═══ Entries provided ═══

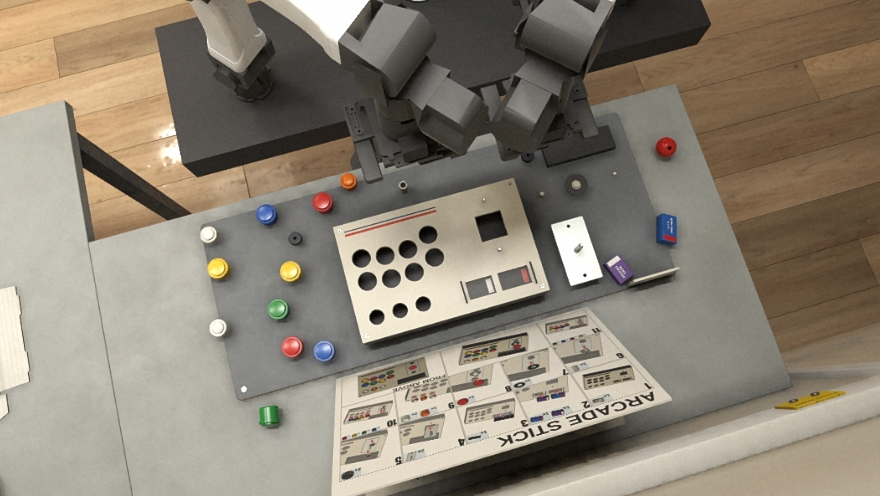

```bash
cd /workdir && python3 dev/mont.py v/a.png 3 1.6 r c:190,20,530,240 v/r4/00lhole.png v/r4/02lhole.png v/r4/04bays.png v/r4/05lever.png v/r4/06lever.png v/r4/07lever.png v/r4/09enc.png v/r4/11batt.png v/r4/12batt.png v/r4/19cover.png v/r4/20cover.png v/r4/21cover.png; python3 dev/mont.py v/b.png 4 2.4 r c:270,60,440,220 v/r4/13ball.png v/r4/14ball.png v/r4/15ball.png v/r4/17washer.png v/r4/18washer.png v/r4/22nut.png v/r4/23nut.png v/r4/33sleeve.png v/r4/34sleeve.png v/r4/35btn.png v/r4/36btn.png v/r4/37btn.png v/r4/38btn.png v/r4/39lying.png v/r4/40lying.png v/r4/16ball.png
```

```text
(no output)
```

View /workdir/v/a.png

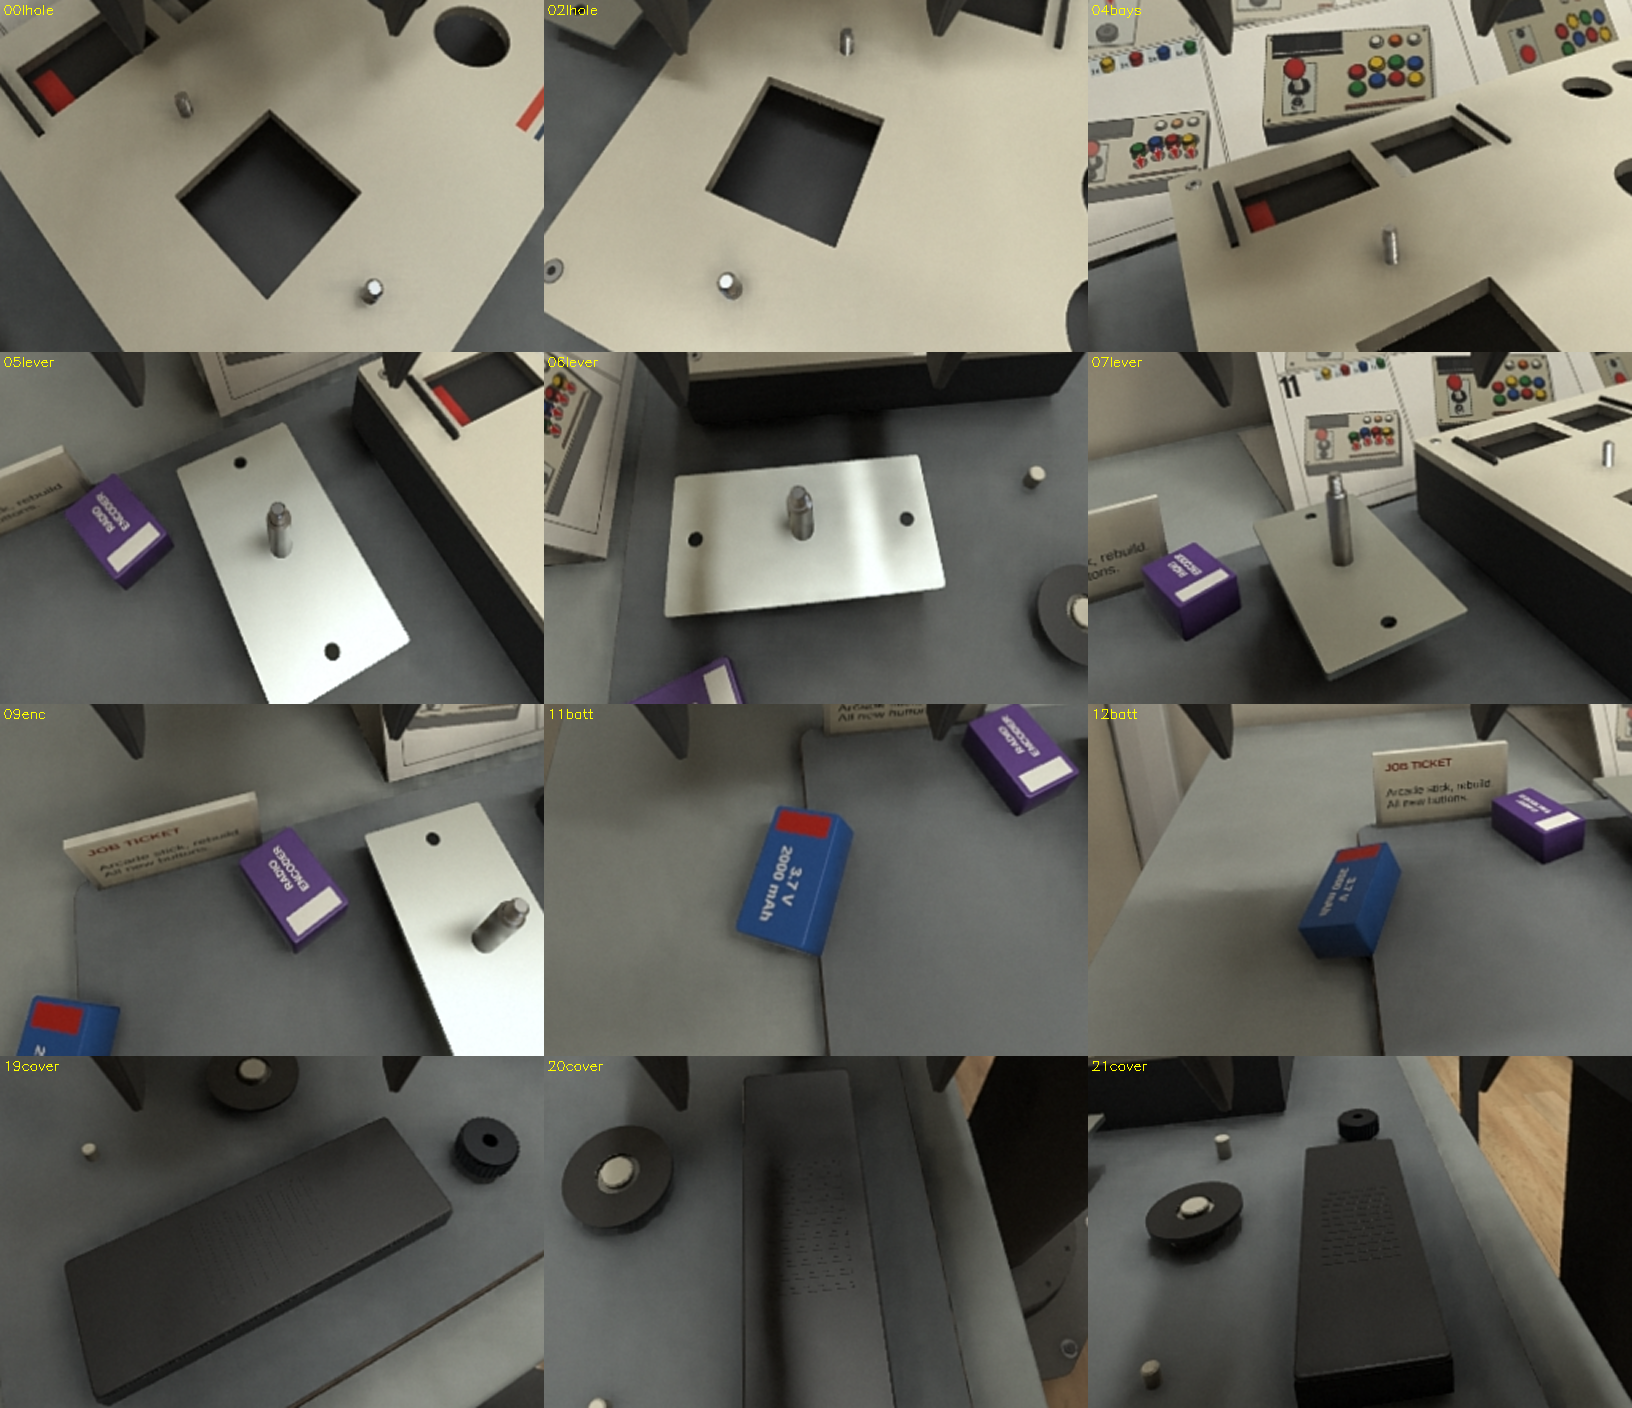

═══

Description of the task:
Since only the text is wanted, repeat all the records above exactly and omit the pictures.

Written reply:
```bash
cd /workdir && python3 dev/mont.py v/a.png 3 1.6 r c:190,20,530,240 v/r4/00lhole.png v/r4/02lhole.png v/r4/04bays.png v/r4/05lever.png v/r4/06lever.png v/r4/07lever.png v/r4/09enc.png v/r4/11batt.png v/r4/12batt.png v/r4/19cover.png v/r4/20cover.png v/r4/21cover.png; python3 dev/mont.py v/b.png 4 2.4 r c:270,60,440,220 v/r4/13ball.png v/r4/14ball.png v/r4/15ball.png v/r4/17washer.png v/r4/18washer.png v/r4/22nut.png v/r4/23nut.png v/r4/33sleeve.png v/r4/34sleeve.png v/r4/35btn.png v/r4/36btn.png v/r4/37btn.png v/r4/38btn.png v/r4/39lying.png v/r4/40lying.png v/r4/16ball.png
```

```text
(no output)
```

View /workdir/v/a.png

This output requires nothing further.